Wednesday, April 12, 2006

I said I wasn't going to get into this

I decided a few weeks ago that I wasn't going to get into the inevitable Easter marketing barrage that occurs every year and floods our mailbox with flyers for special events (egg hunts, sunrise services, musical presentations, movie showings), special sermon series (because the only reason people haven't gone to church yet is they haven't heard you compare Jesus to Jack Bauer - more on that in a second), and even special parking for guests (that's right - right up front with the pastor!!!).
So I decided to stay out of it and then 3 things happened. (I am intentionally omitting any direct information about the churches involved, but I bet you could find them if you wanted to)
1. Greg pointed out the drive-thru "Passion" at a local church and then we received an email invitation to it this morning. Fortunately, the existence of this event comments for itself, so I can move on.

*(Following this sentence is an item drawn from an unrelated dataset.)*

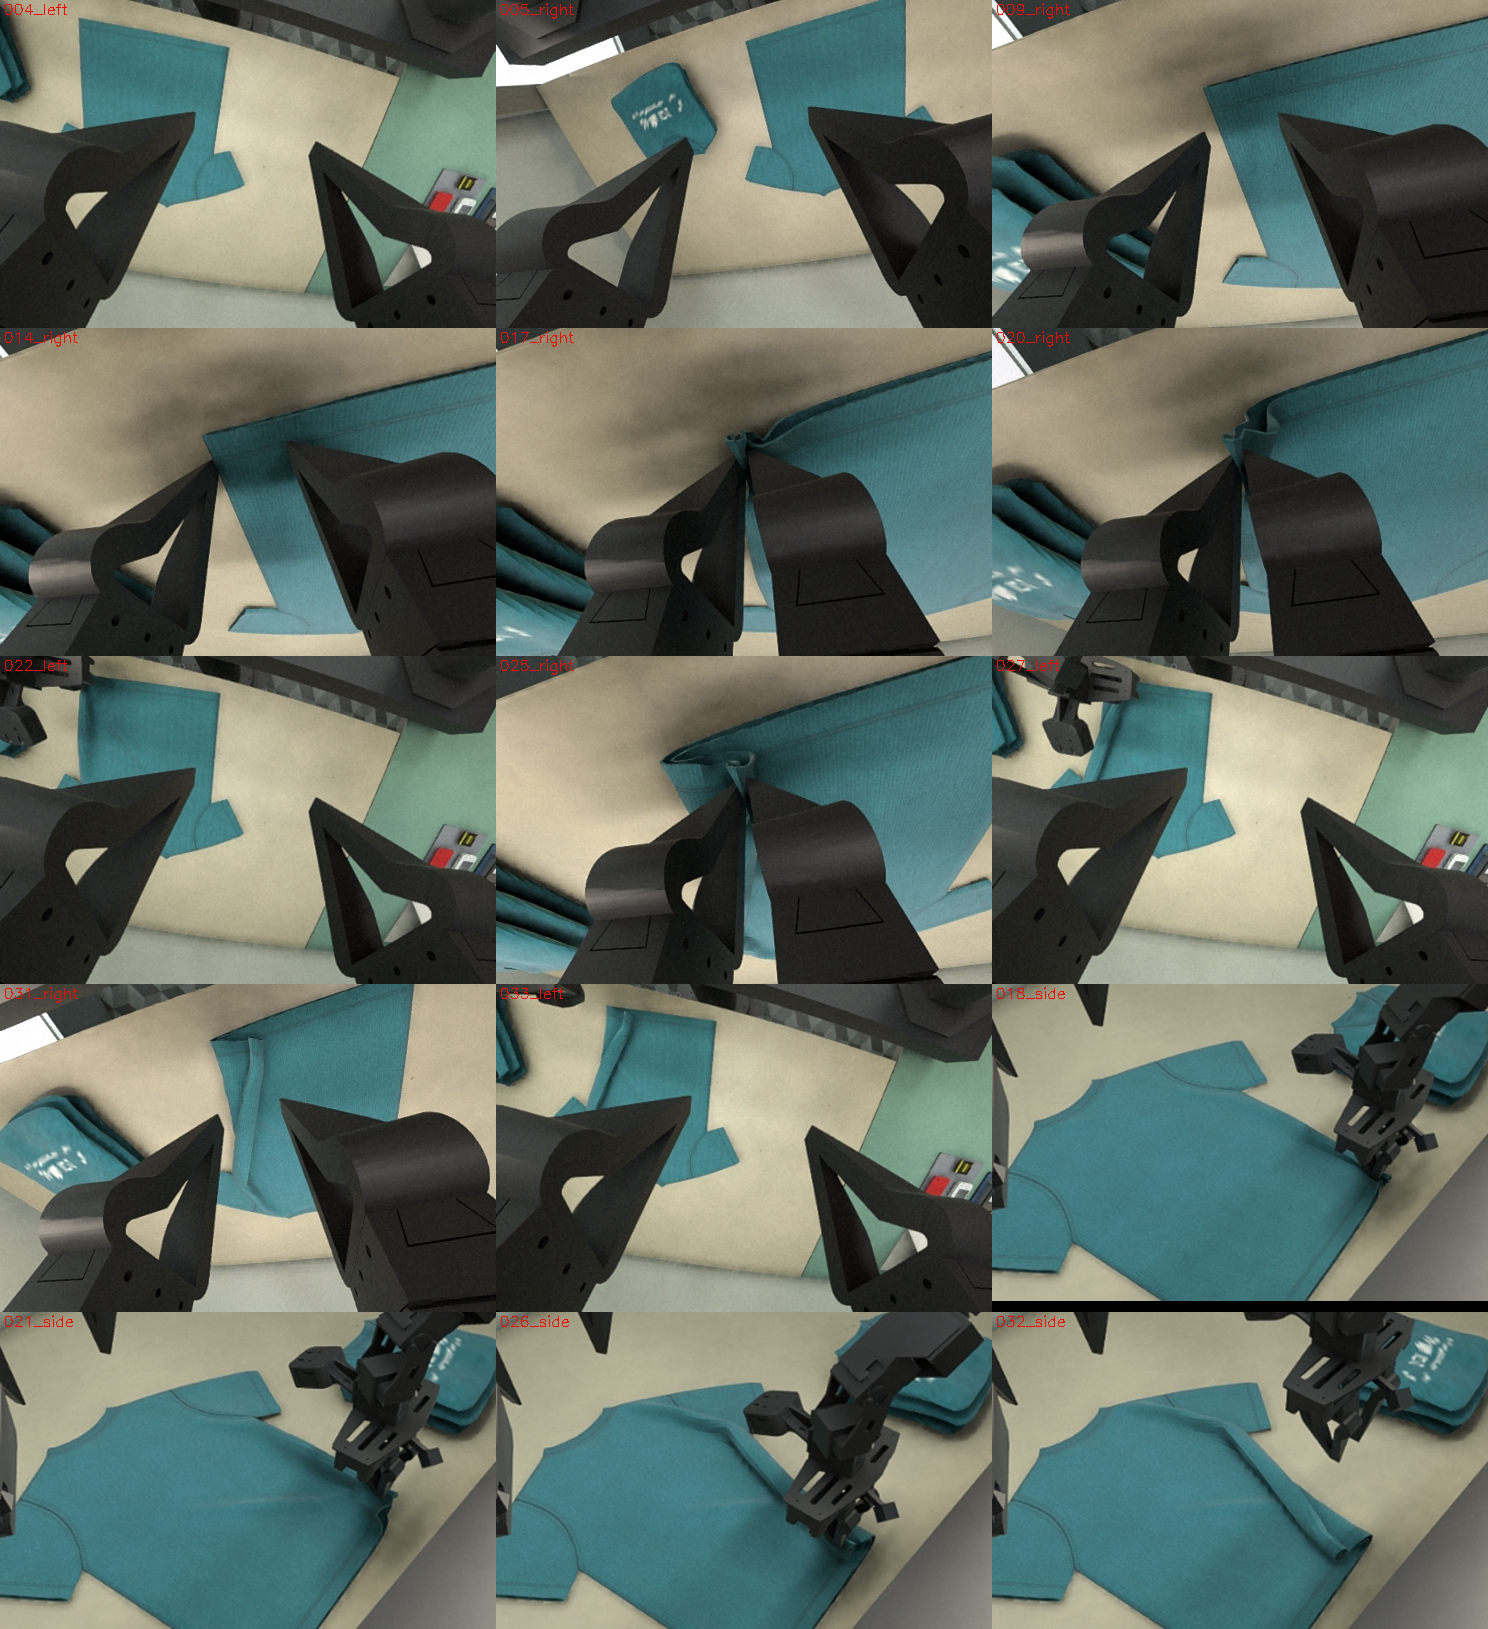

2. This ad came in the mail (cropped to keep the church out of it).

As a fan of both Jesus and Jack Bauer, this bothers me on a handful of levels. Jack is just like Jesus. Except for the shooting people in the leg to get information. And the kung fu skills. And the magic PDA of infinite knowledge. And Chloe.

But the straw that finished me. . .
3. My daughter (who is 7 and in first grade) brings home this invitation from school yesterday.
Note the moral superiority. No robes or live animals or special effects this year. No sir, not this crew. They offer "something different in this presentation that addresses our common concerns in the light of an uncommon savior".

And what is that something different? Just turn it over and see...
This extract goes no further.